どれも肉にこだわったオーナーの心意気が感じられ、素材をベストで生かす味付けをしてくれている。肉ならそのまま塩コショウで、という店も最近は多いが、やはりレストランの味はソースで確かめたい。ここでしか食べられない、この味を求めて肉好きが『ロバット』に集まってくるのが頷ける。


肉メニューはこれだけではない!いっぱい頼んでちょっとずつシェアしよう

肉メニューはもちろんこれだけではない!

こちらはA5ランクの黒毛和牛の「とうがらし」という、牛1頭からおよそ2kg程度しかとれないほど希少な部位だけをミンチして作った、贅沢なハンバーグ。シェフも「原価ギリギリでお出ししています。仕入れにはコストも手間もかかるので他の店ではなかなか扱っていない部位です」と熱を込めて語るほど。


上には、「相模原の有精卵」を使用した卵が乗っている。ナイフで切れ目を入れる瞬間は、動画で抑えたくなるほど。


中から黄身がトロトロと溢れる。フォトジェニックなビジュアルは女子ウケ間違いなし!思わず「キャー!」と歓声を上げてしまいそう。

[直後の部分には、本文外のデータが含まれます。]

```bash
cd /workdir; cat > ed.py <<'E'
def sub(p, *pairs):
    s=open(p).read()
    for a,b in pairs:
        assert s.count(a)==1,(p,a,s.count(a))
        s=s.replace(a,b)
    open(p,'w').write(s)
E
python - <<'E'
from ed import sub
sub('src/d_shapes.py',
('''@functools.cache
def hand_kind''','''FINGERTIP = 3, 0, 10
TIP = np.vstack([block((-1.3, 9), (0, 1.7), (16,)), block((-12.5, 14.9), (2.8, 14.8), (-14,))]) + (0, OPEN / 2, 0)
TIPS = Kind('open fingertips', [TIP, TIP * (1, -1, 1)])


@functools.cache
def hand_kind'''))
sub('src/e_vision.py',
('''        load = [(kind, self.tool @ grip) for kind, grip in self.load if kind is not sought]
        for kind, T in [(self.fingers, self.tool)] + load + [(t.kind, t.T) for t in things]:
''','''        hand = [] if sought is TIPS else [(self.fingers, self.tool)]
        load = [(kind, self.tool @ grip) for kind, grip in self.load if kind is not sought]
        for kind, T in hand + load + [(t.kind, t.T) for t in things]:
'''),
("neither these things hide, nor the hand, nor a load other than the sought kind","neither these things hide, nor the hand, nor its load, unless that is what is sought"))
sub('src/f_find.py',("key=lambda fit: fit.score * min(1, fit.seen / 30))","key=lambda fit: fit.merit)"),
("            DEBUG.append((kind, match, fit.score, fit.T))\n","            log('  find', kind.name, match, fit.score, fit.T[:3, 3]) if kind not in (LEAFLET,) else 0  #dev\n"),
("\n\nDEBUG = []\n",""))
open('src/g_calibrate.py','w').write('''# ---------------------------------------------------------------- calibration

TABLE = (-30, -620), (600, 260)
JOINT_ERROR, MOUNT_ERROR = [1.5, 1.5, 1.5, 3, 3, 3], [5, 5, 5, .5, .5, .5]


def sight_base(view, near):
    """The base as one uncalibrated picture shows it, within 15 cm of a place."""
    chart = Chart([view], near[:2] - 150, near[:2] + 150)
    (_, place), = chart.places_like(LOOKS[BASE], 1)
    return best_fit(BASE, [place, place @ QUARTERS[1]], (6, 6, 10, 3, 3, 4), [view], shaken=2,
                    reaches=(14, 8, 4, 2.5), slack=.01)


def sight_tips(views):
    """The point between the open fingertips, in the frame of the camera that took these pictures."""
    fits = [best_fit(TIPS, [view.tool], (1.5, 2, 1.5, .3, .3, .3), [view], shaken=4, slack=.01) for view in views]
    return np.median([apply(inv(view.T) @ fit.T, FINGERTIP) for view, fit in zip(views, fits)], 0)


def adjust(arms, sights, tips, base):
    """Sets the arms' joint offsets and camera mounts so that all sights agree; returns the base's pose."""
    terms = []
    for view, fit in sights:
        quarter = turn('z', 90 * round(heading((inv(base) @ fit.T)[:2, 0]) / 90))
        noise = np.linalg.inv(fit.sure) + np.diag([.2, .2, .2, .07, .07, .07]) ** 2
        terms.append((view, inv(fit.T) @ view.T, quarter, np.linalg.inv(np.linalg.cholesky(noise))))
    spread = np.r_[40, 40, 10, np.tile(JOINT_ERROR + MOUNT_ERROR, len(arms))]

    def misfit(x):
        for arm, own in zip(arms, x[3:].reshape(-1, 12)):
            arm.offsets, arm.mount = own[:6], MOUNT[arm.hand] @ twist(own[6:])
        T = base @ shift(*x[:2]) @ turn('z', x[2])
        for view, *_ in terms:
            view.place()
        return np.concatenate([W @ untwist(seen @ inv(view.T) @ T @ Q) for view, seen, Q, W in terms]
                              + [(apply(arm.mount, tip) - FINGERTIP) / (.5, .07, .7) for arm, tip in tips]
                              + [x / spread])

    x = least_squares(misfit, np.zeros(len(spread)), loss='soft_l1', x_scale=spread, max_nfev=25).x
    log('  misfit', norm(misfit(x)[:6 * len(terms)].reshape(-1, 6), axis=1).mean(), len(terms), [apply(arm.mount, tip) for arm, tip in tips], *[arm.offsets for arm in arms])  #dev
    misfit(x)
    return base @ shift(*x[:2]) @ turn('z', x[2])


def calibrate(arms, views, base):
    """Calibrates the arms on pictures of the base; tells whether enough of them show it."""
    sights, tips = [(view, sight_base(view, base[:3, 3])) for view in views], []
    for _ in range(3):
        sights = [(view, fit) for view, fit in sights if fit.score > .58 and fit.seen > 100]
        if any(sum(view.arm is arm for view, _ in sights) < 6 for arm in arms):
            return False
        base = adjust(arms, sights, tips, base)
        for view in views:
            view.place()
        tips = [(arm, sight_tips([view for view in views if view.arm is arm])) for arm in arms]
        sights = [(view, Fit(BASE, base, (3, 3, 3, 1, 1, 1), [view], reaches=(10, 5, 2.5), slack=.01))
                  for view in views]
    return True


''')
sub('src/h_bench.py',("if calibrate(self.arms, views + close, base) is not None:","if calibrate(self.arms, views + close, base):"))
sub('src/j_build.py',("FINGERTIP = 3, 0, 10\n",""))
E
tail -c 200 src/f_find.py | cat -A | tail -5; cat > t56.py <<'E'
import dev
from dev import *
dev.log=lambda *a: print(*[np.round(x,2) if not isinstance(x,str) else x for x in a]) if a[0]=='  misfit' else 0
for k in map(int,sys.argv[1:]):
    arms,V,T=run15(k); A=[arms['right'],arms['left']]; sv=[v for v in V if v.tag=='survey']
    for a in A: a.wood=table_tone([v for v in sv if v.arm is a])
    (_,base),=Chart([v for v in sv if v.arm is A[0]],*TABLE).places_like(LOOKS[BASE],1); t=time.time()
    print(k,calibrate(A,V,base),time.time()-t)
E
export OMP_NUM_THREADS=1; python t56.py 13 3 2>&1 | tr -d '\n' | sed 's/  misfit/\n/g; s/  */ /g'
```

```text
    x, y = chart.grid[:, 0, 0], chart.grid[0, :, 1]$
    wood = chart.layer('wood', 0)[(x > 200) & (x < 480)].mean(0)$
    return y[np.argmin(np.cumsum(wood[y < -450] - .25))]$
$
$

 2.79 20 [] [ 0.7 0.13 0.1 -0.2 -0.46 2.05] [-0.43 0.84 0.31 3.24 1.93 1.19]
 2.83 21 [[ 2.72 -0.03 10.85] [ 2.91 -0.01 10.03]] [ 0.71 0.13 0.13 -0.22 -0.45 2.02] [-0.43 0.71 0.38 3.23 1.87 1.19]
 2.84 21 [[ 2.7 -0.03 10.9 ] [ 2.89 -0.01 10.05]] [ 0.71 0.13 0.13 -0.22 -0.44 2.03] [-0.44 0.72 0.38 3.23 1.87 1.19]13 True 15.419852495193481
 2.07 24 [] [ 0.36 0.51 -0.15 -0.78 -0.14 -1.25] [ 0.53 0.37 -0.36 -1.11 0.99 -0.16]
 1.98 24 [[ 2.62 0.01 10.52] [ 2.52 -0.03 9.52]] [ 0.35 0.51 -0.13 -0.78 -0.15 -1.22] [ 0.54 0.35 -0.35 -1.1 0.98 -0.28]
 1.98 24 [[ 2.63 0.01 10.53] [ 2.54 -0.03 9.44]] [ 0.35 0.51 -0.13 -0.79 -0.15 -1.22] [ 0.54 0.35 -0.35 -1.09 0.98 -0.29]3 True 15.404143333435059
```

さらに8月中旬からお目見えした新メニューも見逃せない。シェフが「ずっとメニューにカツレツを加えたかったけれど、なかなかいい肉に出会えなくて。ようやく満足いく肉に巡り会えたのでついに作りました」と語る自信作だ。

使うのは、赤みと細かいサシのバランスが絶妙な部位「肩サンカク」。流行の熟成肉は赤身を柔らかくするためにとられる手法だが、このA5ランクの黒毛和牛の赤身は熟成させる必要がないほど柔らかく、そのまま油でサクッと揚げている。

ソースはなく、青唐辛子とレモンの果肉、パルメザンチーズを上に散らして堪能する。

一口食べて驚くのは、肉の質の良さ。衣はサクッと、そしてフォトジェニックなレアめに仕上げたお肉はしっとり。レモンの酸味がサッパリとしているので、肉のしつこさを感じなさせない爽やかな後味が癖になる!

いずれの肉メニューも、食べた後にワインをさっと喉に流し込むと肉の旨味が広がり、やがてワインの味と香りで口の中が一度リセットされる。そのため主役の肉を二口目、三口目と口に運んでも常に新鮮な美味しさを感じられる。


こんなに使い勝手の良い恵比寿の肉イタリアン。まだ開拓できてないのであれば、早めのデートで抑えておくべきである。

「肉・ワイン・チーズ」のハーモニーを心ゆくまで、大切な人と愉しみたい。